For far too long, many would not face the role of raising meat in the global hunger crises. Fortunately, this is now beginning to change. For instance, Nobel Prize winning economist Muhammad Yunis (famous for his program of making microloans to poor people in the developing world) explains, “Unfortunately, meat eating is a relatively inefficient use of natural resources , as the number of nutritious calories delivered by meat is far lower than the calories humans can enjoy through the direct intake of grains. Yet today, more and more grain and other foodstuffs are being used to feed cattle than human beings. And more and more of the planet’s farmlands are being diverted from the production of food for human consumption toward to the growing of grains for animal feed, adding several costly steps to the process. As a result even basic foods are becoming more expensive.” And, no less than Chairman of the Federal Reserve, Ben Bernanke, says that “As they eat more beef and less grains and so on, the demand for food and energy rise and that’s the primary long-term factor affecting the real price of commodities and food.” A recent feature story in Foreign Policy magazine highlighted meat’s role in rising food prices, and a survey of economists reveal “increased demand for meat” as a leading cause of rising food prices and global hunger.

Don’t get distracted from the agricultural facts of life. Natural catastrophes such as earthquakes and floods grab headlines and are a factor in food shortages. Warfare and political instability grab attention too, and can decrease the food supply. But it’s the day-in and day-out wasting of food, by feeding it to farm animals, that’s driving the massive global hunger and malnutrition problem. Sure food gets wasted and sure there’s poverty. But food has always been wasted, and there’s always been poverty, yet global hunger is getting worse. What’s changed is that meat consumption is sky rocketing in the developing world, which is using up crops that could be used for human consumption. With few exceptions, those countries with chronic hunger and malnutrition problems could feed themselves, if they would only stop taking their crops and feeding them to animals, and make them available for people instead.

Yes, the world’s population is rising quickly, and that puts pressure on global food supplies, but a vegetarian diet could easily support a world population much larger than today’s. With a rising population, the only sustainable way out of the global hunger crisis is by reducing meat consumption and becoming vegetarians.
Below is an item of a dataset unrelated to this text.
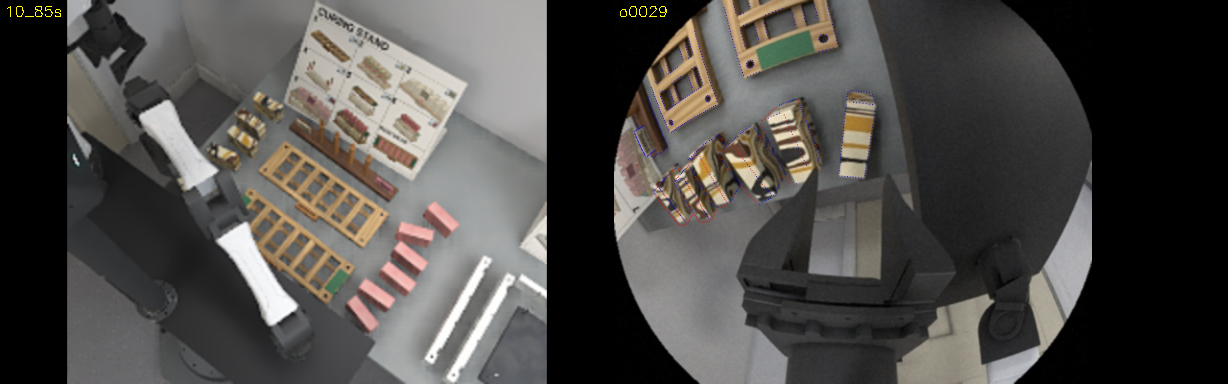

It may seem that one person can’t make much difference, but one person eats three meals a day, 365 days of the year. If that person eats meat at most meals, then by switching to a vegetarian diet, they would be saving over a thousand meat meals. The grain and other crops used for that meat could be used to produce 12,000 well balanced vegetarian meals, so you can see how it adds up pretty quickly. In fact, according to Professor David Pimentel of Cornell University, “if Americans alone took the food currently fed to farm animals in the United States, we would have enough food to feed the entirety of the world’s hungry, and we could do it without plowing even one extra acre of farmland.”

More than just healthy and delicious, adopting a vegetarian diet of fruits, vegetables, grains, nuts and legumes is also an act of charity for those who need it the most. And, as is often the case with charity, those who give also receive. By adopting a vegetarian diet, we would not only potentially make more food available for the world’s hungry, but as nation we would also be taking the single most important step towards improving our own health, as well as the health of the planet.  Now that’s a holiday dinner all of us can be truly grateful for.